Alan Rudolph has often said that The Moderns—his fractured, dreamlike fable about life, love, and art in 1920s Paris—was the first movie he ever wanted to make; it just took him 11 features to prepare for it. Rudolph began making movies in 1972 and retired in 2002; released in 1987, at the exact halfway point of his career, The Moderns is his centerpiece. Most of his films can be split into two categories: the pre-Moderns, which saw Rudolph gradually developing the romantic, atmospheric style—heavy on visual rhymes, choreographed zooms, and neon lighting schemes—that would find its fullest expression in that movie, and the post-Moderns, which would find Rudolph developing the movie’s themes individually.

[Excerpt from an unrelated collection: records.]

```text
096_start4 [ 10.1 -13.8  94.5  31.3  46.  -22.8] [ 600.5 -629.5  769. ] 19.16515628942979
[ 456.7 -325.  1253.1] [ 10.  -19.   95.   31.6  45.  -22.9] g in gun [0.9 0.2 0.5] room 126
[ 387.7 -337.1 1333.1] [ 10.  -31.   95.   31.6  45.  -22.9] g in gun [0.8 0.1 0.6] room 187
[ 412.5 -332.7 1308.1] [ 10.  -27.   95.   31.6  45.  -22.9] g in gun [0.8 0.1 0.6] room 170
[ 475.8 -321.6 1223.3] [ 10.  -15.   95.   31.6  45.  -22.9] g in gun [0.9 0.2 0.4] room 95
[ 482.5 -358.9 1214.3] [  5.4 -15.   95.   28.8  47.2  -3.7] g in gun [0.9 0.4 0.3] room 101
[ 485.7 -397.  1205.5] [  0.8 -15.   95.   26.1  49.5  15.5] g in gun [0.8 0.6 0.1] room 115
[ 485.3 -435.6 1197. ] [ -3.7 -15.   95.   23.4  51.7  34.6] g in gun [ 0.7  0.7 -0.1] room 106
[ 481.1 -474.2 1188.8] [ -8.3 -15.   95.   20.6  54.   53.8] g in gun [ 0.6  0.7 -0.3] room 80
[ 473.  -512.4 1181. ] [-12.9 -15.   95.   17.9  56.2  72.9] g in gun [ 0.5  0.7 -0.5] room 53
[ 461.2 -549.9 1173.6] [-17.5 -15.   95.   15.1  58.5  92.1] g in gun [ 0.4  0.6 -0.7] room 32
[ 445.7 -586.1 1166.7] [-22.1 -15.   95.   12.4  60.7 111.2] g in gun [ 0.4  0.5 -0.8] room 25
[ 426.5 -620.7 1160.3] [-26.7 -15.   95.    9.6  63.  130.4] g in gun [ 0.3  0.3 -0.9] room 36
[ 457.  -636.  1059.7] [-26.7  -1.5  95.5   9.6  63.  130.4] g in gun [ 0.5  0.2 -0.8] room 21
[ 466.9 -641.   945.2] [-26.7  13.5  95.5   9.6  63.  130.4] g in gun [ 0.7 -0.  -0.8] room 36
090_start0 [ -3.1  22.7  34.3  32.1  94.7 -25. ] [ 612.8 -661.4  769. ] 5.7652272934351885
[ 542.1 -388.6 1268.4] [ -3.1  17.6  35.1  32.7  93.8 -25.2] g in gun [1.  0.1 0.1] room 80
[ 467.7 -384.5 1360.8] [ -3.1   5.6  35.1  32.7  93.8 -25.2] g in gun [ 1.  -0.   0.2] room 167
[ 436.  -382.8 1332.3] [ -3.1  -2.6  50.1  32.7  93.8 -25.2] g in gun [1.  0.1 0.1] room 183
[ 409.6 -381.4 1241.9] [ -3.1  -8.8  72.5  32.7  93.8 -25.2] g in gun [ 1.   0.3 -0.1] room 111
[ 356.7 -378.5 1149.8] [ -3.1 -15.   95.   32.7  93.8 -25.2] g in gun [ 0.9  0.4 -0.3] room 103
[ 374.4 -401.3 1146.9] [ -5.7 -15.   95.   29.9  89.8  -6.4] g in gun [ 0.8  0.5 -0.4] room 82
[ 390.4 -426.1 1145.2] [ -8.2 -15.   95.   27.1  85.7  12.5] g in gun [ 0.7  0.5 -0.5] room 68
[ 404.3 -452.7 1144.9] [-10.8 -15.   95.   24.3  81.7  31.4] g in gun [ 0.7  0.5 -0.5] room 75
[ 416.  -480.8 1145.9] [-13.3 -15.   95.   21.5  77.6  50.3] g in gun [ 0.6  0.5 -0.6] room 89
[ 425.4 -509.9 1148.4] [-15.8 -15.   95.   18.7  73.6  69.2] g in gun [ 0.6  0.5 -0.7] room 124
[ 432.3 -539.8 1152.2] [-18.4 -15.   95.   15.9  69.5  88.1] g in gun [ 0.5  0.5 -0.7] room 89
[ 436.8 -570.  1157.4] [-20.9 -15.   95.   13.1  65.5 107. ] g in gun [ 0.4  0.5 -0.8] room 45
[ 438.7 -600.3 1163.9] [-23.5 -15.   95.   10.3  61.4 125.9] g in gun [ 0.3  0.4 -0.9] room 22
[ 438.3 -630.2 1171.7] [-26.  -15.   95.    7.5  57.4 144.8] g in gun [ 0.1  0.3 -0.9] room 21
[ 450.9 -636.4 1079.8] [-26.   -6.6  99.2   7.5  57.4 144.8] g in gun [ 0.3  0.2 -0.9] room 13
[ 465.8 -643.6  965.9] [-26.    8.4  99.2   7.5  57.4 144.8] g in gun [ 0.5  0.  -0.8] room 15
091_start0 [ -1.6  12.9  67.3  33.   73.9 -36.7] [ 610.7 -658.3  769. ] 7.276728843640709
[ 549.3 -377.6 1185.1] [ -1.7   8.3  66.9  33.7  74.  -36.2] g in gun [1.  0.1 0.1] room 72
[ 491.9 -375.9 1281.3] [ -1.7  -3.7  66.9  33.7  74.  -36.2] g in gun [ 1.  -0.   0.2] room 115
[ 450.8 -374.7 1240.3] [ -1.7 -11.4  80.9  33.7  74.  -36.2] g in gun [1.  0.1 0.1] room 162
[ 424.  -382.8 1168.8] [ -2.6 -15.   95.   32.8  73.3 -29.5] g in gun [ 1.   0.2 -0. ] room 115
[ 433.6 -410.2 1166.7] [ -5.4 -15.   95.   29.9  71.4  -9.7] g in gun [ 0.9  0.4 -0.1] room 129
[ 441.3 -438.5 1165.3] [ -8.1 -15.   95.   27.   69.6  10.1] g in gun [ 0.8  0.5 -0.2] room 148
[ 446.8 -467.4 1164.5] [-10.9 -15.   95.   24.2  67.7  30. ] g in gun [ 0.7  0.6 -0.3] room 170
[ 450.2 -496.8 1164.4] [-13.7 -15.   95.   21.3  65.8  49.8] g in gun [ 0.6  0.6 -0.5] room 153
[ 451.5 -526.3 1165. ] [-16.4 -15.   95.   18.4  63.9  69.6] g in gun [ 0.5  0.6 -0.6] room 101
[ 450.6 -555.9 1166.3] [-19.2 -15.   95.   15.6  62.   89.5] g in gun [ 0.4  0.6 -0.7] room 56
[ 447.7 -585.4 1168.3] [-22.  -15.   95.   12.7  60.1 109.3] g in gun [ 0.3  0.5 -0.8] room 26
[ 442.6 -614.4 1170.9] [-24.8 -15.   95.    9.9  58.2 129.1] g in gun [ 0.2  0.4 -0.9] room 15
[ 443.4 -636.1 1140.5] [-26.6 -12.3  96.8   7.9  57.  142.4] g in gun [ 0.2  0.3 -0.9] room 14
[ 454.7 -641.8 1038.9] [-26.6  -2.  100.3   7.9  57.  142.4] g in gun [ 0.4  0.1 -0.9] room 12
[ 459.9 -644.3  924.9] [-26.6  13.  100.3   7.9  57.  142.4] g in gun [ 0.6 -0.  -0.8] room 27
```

Mrs. Parker And The Vicious Circle fits squarely into the latter category. Returning to the Jazz Age—though this time in New York—Rudolph centers the movie on writer and critic Dorothy Parker (Jennifer Jason Leigh, speaking with a scrunched, halting voice) and her platonic relationship with humorist Robert Benchley (a charismatic Campbell Scott). Rudolph spent a while as Robert Altman’s assistant director in the 1970s, and Mrs. Parker is his most overtly Altman-esque film, full of overlapping conversations, slow zooms, background noise, and muttered asides.

The film’s stylized construction, however, couldn’t be farther from Altman. Mrs. Parker is a film of loose conversational scenes, arranged with a clear order, like chapters in an impressionistic memoir. The result creates an immersive, claustrophobic sense of creative life in the era of the Algonquin Round Table, without losing sight of the artistic and personal frustration underneath its protagonist’s non-stop wisecracks. It’s a movie about a person being lonely in public—a touching, deeply sympathetic portrait of an artist who can never express her strongest feelings, and a great introduction to one of the most imaginative and unjustly neglected American filmmakers of the era.

Availability: Mrs. Parker And The Vicious Circle is available from Amazon Instant. The pricey, out-of-print DVD can be obtained from Netflix or your local video store.